The U.S. Registry provides several advantages as the mechanism by which data could be collected for a prospective observational trial. And, data obtained from a trial in which this registry is used can be easily compared with existing data as they are in exactly the same format.
Proposal
Cytomedix understands that an RCT or an observational design could be formed to satisfactorily answer the points raised by CMS in regard to PRP (AutoloGel). However, we believe that the observational design provides the best overall measure of effectiveness for the targeted beneficiary population, and specifically addresses issues of patient centered health benefits, generalizability, cost effectiveness, patient function and use of other aspects of the health care system.

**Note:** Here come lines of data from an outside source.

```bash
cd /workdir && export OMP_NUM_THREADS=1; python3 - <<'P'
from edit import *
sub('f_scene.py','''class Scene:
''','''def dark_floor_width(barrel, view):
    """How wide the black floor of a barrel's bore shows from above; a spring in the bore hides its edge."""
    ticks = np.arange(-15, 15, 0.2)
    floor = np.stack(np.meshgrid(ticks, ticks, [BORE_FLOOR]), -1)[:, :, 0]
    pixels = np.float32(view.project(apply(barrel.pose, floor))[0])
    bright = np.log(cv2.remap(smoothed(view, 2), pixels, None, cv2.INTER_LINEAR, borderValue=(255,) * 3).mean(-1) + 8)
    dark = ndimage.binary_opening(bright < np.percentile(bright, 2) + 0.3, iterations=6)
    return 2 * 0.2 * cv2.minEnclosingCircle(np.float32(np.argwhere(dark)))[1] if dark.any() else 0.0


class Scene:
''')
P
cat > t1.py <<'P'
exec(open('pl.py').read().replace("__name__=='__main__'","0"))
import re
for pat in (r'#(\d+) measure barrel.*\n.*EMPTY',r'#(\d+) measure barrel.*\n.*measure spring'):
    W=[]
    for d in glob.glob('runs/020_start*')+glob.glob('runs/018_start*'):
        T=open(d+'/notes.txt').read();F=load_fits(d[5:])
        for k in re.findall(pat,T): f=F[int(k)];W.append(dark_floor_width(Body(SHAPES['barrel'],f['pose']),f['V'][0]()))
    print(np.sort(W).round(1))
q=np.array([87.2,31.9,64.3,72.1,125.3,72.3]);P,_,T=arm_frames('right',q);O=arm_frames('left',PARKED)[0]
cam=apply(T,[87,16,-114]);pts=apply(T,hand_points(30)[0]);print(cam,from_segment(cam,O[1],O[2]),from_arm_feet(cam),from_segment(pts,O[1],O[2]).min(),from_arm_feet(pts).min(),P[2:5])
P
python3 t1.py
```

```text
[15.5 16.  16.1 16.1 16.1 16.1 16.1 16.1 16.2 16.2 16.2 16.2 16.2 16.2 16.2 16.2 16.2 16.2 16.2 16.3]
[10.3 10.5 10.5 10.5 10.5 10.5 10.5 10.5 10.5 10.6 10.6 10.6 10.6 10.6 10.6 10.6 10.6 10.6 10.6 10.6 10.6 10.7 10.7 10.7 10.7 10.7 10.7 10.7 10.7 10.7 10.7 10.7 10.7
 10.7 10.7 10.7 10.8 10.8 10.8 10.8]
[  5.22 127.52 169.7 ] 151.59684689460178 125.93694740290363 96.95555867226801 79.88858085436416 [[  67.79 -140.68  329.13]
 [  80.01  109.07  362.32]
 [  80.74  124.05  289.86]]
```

Cytomedix proposes that a prospective, observational cohort study using the U.S. Wound Registry is the most complete methodology available to satisfy the Coverage with Evidence Development Study. The exclusion criteria would be very limited, allowing wound patients normally excluded from RCT’s to be included in the study and thus increasing the generalizability of the trial results to real world wound care practice. The setting would be the outpatient wound care clinics that contribute to the U.S. Wound Registry augmented if necessary by other clinics and settings in which data can be incorporated into the registry. Two cohorts would be followed: those wounds treated with standard of care and those treated with standard of care and, in addition, AutoloGel is included in the treatment program. Outcome data for diabetic, venous, and pressure ulcers would be analyzed separately, rather than as a total group to accommodate for the ulcer specific therapies. Wounds could be followed for an extended period so recurrence could be analyzed. Thus prospective observational cohort registry design can meet all the requirements stipulated for a quality RCT as delineated in the proposed decision.
Conclusion
Cytomedix appreciates the opportunity to participate in CED as a means to provide access for Medicare beneficiaries to be treated with PRP while CMS continues to collect evidence to support the effectiveness of the product. Cytomedix believes a properly designed registry based prospective observational study would be optimal to meet the CMS requests to be met and allows “additional data gathered in the context of clinical care”.
Cytomedix is committed to work with CMS to reach agreement on the appropriate CED study.